It’s been just over a year since the World Health Organisation declared a pandemic and it’s finally starting to look like we’ll be able to travel again soon. Of course, the situation is different depending on where you live, but here in the Thelma & Louise community, we have this in common: we love to travel, and we love to travel with a companion.
Months and months of social isolation have left some of us feeling wary about the prospect of life returning to some form of normality, with crowds and regular travel, while others can’t wait to get back on the road. Once thing’s for sure though, lockdowns have changed our ability to socialise. I don’t know about you, but I certainly feel a bit rusty! It’s almost as if we have to re-learn how to sit in a room and have a conversation with another human.
“Try to build a network of potential travel buddies, including some in the places you most want to visit and some more local to you.”
If you’re feeling rising social anxiety, your brain feels a bit fuggy and you’re suffering from an excess of tip-of-the-tongue phenomenon (officially known as lethologica – try and remember that!), you might benefit from a confidence boost when it comes to planning your post-pandemic travel.
This list of questions and talking points is designed to help reassure you that you’ve done everything you can to make sure your post-pandemic travel buddy, or buddies, are on the same page as you. It should help you avoid any nasty surprises. Because we’ve all had enough of them.
1. How did you spend quarantine and/or lockdown?
This is a gentle way to probe how your attitudes to imposed situations might gel. You don’t have to respond in the same way, but it would be helpful if you had a vaguely common approach. Were you accepting or rebellious? Did you take up a new hobby or feel endlessly bored and frustrated? Ultimately, you want to lift each other up, not wear each other down, if you’re ever forced into such a situation together on your travels.
2. Does your travel insurance cover Covid-related issues?

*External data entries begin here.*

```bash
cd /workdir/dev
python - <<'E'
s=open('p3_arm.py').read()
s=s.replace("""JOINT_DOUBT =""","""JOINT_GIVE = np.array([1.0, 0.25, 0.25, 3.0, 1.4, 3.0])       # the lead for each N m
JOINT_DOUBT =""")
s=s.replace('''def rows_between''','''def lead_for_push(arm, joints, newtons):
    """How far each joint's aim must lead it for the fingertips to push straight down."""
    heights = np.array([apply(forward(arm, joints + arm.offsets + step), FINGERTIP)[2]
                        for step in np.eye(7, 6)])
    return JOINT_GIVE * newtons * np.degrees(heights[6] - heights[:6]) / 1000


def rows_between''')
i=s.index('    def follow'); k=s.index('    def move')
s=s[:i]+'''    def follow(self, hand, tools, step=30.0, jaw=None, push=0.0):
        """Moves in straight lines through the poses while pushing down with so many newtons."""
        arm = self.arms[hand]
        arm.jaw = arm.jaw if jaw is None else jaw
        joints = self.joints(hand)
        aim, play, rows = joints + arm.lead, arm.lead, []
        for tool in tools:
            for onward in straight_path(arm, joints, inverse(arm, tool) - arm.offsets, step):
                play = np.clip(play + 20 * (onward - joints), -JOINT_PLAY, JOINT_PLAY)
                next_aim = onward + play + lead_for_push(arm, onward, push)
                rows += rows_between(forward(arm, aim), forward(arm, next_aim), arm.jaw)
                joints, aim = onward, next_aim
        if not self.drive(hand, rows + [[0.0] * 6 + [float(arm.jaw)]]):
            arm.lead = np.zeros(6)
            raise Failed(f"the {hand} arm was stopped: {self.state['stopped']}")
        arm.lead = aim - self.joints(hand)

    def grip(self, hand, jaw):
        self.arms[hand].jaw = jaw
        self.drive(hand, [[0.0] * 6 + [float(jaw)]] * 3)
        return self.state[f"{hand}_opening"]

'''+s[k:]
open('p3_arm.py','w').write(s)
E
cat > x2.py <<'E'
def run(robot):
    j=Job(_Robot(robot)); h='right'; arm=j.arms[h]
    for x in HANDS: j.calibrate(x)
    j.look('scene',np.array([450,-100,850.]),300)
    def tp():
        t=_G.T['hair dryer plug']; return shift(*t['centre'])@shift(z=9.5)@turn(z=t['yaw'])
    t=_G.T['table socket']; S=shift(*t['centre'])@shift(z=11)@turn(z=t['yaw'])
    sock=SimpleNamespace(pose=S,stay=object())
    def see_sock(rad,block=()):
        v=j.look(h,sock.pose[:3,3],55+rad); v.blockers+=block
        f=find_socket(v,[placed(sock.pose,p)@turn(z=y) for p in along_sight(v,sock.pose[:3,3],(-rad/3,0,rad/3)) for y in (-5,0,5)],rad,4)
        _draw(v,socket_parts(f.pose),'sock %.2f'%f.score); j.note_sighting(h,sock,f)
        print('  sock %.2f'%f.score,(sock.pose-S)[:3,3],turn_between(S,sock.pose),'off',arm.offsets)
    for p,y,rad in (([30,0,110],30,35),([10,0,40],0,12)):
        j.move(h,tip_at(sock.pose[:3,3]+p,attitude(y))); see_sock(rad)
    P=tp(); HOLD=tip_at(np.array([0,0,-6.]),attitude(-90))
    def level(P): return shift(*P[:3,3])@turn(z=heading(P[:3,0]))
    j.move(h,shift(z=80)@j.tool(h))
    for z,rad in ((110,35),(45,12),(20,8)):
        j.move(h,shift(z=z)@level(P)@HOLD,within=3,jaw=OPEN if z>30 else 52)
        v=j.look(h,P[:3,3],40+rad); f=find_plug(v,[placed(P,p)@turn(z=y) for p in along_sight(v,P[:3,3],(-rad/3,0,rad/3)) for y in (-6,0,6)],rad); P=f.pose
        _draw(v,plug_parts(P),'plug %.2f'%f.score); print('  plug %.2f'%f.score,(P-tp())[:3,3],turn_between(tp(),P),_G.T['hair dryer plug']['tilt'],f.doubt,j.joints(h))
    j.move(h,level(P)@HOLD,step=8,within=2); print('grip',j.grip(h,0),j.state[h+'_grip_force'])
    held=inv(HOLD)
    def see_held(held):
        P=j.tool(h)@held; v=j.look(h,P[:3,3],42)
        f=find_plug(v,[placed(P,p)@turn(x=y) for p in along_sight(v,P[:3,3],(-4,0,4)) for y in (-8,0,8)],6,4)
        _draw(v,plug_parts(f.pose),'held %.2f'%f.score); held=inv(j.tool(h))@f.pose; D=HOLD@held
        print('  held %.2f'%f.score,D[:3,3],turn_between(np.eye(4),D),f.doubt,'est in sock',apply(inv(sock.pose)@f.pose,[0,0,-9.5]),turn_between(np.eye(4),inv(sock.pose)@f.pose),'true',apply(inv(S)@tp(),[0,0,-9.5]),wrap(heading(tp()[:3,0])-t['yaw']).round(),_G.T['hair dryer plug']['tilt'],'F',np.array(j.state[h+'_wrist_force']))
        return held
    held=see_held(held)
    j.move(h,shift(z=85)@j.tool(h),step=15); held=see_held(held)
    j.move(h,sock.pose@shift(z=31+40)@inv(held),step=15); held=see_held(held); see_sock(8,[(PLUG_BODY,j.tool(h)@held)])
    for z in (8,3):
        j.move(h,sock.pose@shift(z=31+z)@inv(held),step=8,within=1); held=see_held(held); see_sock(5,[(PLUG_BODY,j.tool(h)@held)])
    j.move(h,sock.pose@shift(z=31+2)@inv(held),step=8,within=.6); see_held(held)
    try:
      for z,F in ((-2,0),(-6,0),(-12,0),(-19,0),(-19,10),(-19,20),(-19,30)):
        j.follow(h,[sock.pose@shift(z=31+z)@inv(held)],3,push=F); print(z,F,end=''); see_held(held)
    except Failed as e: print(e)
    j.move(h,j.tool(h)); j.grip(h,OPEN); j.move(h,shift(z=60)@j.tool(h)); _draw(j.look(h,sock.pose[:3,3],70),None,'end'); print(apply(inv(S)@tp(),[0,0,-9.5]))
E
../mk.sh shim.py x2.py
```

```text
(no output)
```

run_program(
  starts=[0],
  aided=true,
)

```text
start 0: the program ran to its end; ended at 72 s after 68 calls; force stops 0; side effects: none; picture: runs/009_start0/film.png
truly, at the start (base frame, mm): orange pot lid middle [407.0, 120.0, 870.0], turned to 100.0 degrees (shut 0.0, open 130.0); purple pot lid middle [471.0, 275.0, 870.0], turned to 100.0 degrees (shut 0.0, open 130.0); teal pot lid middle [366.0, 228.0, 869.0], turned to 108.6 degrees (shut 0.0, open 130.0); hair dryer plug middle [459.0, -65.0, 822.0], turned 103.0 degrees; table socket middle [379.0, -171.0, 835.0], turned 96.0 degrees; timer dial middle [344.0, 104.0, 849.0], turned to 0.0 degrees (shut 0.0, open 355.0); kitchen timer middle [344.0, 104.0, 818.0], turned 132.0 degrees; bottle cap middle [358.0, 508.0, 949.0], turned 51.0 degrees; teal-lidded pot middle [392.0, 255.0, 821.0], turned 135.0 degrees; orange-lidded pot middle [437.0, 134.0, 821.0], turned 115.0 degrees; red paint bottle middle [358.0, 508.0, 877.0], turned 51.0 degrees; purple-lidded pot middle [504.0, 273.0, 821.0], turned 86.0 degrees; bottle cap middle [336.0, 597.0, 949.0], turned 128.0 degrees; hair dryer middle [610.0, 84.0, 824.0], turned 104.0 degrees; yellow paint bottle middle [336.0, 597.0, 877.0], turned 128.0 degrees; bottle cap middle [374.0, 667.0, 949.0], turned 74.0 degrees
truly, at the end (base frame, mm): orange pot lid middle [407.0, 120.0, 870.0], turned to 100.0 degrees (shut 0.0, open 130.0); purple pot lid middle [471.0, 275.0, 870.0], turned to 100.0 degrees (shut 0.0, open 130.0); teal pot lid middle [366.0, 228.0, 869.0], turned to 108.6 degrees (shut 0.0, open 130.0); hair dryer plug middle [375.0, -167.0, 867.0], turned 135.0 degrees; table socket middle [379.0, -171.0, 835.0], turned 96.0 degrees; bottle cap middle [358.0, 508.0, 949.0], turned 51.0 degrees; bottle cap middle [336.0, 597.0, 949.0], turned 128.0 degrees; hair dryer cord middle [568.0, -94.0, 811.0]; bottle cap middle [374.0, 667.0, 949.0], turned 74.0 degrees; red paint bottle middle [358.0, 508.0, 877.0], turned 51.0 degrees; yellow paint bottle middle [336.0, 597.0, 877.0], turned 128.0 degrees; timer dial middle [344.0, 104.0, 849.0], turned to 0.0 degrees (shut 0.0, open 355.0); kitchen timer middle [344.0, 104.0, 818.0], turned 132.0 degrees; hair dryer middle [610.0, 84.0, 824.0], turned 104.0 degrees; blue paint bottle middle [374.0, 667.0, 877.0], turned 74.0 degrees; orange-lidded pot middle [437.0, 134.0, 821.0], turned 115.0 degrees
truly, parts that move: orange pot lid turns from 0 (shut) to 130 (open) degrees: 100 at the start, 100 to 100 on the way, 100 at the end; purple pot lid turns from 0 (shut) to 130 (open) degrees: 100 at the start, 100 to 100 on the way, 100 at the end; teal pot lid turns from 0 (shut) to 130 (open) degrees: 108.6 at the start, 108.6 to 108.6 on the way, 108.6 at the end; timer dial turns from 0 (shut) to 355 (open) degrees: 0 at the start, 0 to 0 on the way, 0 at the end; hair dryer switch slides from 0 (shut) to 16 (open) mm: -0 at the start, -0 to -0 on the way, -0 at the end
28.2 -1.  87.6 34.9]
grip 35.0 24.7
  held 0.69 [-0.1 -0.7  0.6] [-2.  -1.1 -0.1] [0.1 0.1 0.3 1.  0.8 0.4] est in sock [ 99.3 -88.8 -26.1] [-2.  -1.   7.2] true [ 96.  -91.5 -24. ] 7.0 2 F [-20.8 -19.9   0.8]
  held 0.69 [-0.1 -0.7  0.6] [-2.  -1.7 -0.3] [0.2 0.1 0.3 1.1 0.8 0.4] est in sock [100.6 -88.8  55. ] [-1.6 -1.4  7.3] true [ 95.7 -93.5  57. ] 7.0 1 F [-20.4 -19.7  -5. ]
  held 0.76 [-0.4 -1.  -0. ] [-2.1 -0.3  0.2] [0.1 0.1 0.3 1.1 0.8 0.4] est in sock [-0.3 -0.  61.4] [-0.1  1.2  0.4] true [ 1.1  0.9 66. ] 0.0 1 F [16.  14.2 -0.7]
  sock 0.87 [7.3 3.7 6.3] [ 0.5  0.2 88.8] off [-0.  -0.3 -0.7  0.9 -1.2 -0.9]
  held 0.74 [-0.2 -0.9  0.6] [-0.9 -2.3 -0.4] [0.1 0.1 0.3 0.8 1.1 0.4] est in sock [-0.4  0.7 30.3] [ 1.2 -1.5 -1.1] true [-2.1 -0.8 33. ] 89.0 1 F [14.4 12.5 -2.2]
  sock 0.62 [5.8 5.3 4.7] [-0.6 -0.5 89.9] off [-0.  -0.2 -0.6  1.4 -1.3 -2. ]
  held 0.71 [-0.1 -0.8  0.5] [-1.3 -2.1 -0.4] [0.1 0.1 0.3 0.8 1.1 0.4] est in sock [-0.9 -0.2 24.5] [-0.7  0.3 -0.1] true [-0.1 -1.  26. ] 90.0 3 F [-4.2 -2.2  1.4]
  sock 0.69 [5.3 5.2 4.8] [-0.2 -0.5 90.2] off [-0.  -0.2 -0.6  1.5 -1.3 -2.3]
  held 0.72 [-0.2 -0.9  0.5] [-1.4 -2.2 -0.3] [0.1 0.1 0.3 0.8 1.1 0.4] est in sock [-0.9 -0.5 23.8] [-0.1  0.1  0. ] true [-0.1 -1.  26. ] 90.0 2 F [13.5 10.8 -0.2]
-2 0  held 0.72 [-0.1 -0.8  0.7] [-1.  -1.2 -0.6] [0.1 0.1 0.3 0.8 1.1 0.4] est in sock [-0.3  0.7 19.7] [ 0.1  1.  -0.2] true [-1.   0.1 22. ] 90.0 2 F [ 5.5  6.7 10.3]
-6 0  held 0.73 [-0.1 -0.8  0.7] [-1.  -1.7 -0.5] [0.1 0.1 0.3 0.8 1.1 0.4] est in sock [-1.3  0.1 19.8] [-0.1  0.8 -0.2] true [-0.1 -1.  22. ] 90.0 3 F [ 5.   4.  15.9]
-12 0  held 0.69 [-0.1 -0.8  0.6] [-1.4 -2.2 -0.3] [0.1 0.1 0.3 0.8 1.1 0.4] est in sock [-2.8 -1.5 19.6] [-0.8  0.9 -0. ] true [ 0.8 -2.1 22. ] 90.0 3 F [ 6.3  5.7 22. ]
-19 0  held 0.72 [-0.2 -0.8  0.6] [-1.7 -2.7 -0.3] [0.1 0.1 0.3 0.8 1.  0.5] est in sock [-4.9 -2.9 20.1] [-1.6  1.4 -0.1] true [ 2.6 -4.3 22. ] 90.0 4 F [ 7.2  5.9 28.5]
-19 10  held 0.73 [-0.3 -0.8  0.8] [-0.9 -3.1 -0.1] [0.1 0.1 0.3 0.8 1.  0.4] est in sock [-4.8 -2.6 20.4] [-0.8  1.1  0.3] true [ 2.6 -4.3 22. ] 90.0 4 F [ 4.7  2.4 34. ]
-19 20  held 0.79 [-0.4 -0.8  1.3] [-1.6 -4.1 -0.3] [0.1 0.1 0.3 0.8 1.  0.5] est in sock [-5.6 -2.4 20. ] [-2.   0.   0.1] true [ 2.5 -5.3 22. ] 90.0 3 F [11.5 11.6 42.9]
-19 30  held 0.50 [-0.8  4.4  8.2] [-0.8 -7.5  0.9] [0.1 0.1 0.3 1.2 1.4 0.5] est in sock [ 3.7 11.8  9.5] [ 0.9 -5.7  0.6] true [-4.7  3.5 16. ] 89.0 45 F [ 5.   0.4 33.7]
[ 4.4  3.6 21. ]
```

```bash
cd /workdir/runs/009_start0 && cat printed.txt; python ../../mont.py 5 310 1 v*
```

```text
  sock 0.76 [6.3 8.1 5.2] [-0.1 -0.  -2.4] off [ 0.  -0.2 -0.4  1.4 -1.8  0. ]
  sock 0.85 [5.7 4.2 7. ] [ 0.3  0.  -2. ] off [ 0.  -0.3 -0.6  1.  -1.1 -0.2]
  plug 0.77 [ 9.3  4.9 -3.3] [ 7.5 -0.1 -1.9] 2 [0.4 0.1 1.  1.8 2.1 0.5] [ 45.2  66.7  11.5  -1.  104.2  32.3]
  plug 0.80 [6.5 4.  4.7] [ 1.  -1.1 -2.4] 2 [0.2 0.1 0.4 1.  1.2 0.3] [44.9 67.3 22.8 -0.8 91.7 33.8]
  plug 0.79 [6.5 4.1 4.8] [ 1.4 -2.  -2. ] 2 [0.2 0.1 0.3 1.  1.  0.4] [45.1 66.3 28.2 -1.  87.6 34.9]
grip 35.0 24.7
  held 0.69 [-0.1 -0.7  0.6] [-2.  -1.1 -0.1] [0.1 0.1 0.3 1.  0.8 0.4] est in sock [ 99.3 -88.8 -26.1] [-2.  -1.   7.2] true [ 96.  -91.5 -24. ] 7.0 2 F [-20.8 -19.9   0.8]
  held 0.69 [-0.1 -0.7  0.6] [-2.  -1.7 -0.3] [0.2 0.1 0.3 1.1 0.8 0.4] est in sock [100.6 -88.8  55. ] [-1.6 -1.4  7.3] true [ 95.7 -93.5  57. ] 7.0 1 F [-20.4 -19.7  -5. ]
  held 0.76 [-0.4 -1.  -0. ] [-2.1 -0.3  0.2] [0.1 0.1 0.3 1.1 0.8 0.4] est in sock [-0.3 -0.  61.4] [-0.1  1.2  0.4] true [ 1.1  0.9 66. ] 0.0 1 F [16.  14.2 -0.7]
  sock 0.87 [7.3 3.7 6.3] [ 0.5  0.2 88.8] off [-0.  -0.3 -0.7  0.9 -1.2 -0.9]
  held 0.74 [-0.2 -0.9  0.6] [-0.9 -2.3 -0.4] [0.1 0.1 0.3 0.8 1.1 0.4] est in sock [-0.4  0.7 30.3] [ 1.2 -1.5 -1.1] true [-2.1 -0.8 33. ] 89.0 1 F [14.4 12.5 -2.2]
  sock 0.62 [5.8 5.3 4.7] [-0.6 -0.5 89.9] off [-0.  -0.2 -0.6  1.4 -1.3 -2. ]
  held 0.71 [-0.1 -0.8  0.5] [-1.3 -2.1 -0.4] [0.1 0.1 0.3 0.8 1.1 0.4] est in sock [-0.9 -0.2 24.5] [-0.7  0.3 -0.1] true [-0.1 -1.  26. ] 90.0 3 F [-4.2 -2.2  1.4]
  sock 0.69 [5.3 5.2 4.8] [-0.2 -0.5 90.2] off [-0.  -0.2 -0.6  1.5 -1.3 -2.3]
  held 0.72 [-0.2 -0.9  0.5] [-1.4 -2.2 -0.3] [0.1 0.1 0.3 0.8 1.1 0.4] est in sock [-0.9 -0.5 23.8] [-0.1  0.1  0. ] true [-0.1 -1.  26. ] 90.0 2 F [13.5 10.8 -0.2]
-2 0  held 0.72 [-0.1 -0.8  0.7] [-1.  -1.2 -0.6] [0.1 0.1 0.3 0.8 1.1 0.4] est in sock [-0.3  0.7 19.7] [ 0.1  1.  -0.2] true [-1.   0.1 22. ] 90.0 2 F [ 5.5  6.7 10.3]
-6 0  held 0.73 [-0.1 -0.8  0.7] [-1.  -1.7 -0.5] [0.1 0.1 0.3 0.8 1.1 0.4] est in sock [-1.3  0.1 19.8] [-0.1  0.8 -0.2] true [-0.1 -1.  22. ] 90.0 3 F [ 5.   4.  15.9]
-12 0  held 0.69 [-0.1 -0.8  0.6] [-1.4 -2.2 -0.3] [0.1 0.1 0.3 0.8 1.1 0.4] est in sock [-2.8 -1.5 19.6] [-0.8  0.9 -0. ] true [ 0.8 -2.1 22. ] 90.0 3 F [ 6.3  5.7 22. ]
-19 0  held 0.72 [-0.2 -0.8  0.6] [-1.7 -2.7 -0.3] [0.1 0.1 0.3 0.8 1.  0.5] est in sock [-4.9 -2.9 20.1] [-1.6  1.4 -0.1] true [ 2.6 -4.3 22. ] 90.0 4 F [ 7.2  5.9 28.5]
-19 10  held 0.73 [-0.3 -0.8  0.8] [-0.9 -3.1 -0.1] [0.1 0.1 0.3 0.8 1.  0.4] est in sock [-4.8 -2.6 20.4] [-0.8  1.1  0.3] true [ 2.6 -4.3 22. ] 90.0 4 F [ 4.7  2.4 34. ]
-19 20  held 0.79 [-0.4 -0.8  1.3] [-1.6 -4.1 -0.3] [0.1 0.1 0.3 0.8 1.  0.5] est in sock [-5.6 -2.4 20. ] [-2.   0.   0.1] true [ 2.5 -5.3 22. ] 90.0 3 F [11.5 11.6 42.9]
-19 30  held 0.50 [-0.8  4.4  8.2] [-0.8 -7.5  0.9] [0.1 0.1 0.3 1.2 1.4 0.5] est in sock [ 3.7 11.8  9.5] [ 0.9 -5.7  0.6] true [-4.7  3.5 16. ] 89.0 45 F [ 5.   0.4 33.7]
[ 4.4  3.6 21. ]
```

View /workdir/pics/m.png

The last thing you want is for one of you to be left out of pocket if a Covid-19 outbreak or diagnosis means you have to cancel your trip before it even starts, or claim for emergency medical and repatriation costs.
3. Do we share a similar level of tolerance to risk?

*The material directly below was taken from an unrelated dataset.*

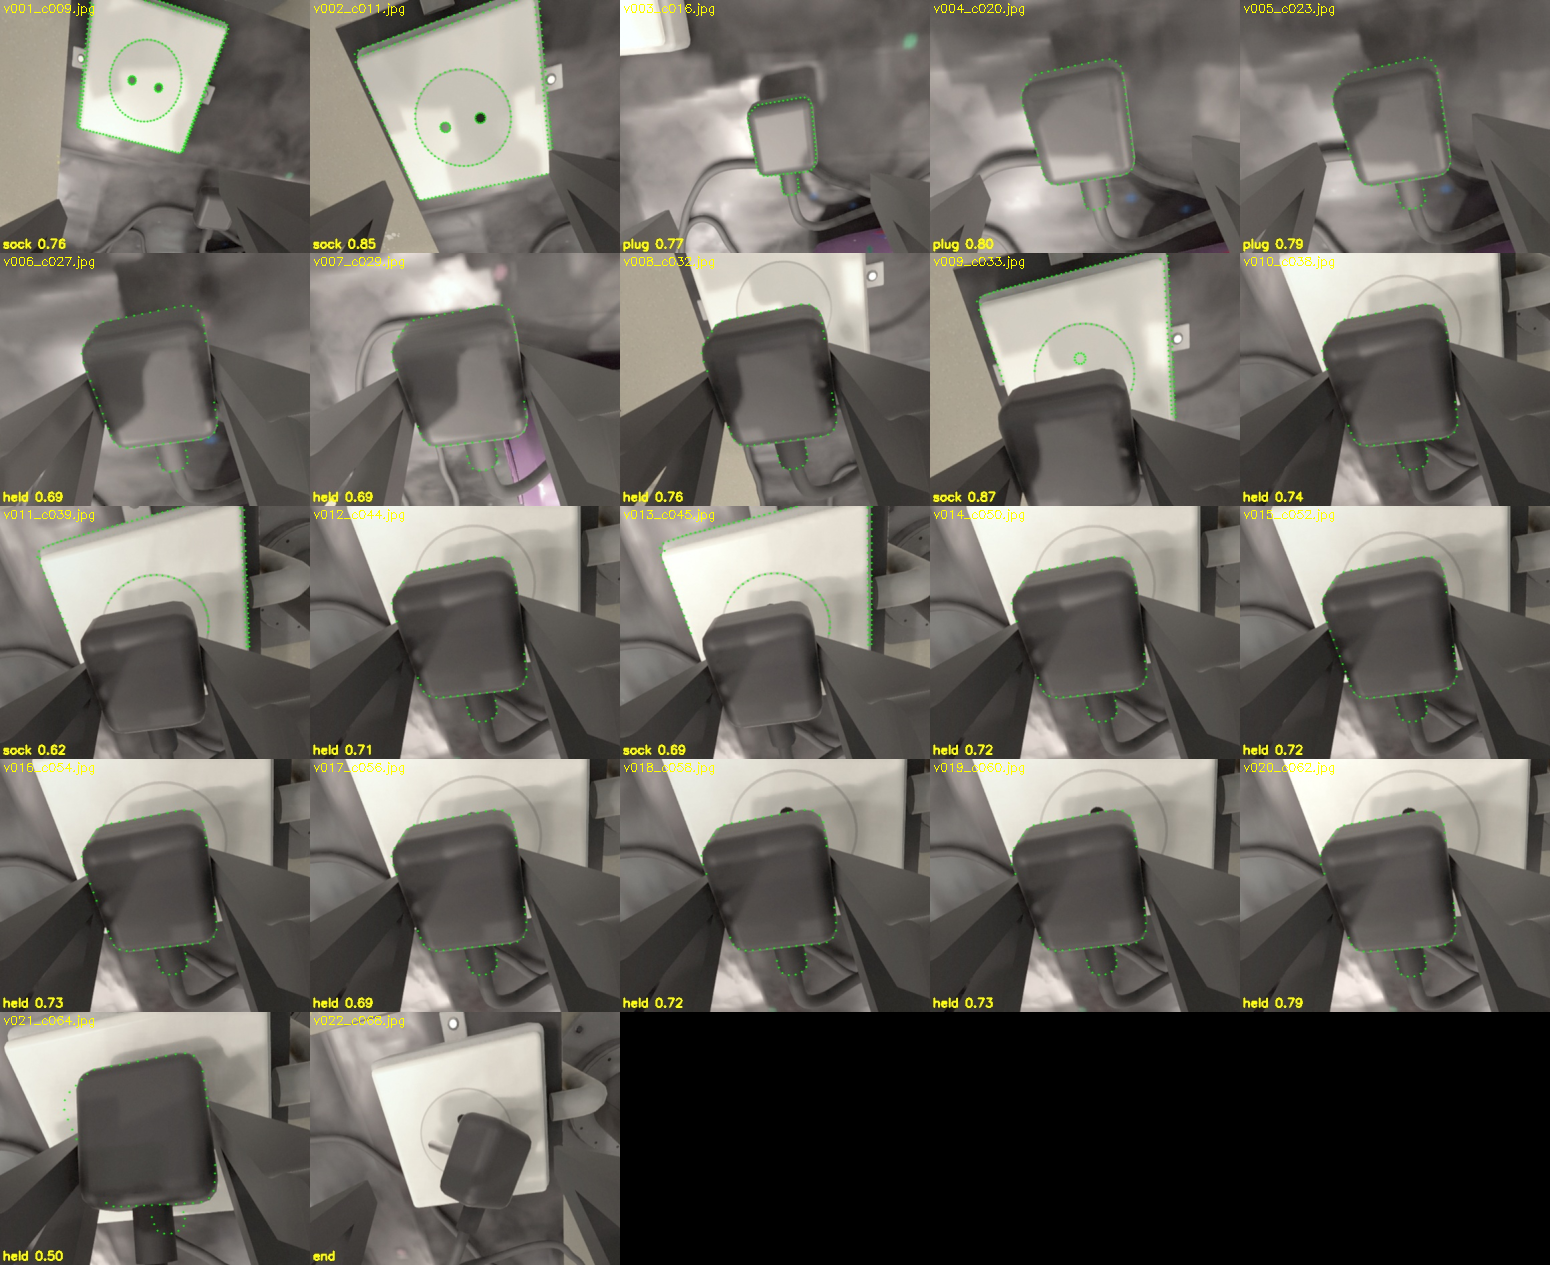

An important one. There’s no point travelling with someone who’s happy to join group tours and visit small museums if you’d rather avoid crowds and prioritise outdoor attractions and activities. And it follows that there’s no point in splitting up to do these things, as one of you will worry about whether the other picked up Covid-19 while you were apart.
4. What is your attitude to social distancing and masks?
Again, make sure you’re on the same page here. Ideally, you’d both be willing to wear masks when local regulations require you to, and maintain a safe distance from other people when you’re out and about – and from each other if you feel safer doing so.
5. Where are you from?
Of course you’ll want to know this, but the pandemic has given this question an extra layer of importance. With lingering uncertainties about international travel, it’s a good idea to make sure domestic travel is an option. For this reason, try to build a network of potential travel buddies, including some in the places you most want to visit and some more local to you.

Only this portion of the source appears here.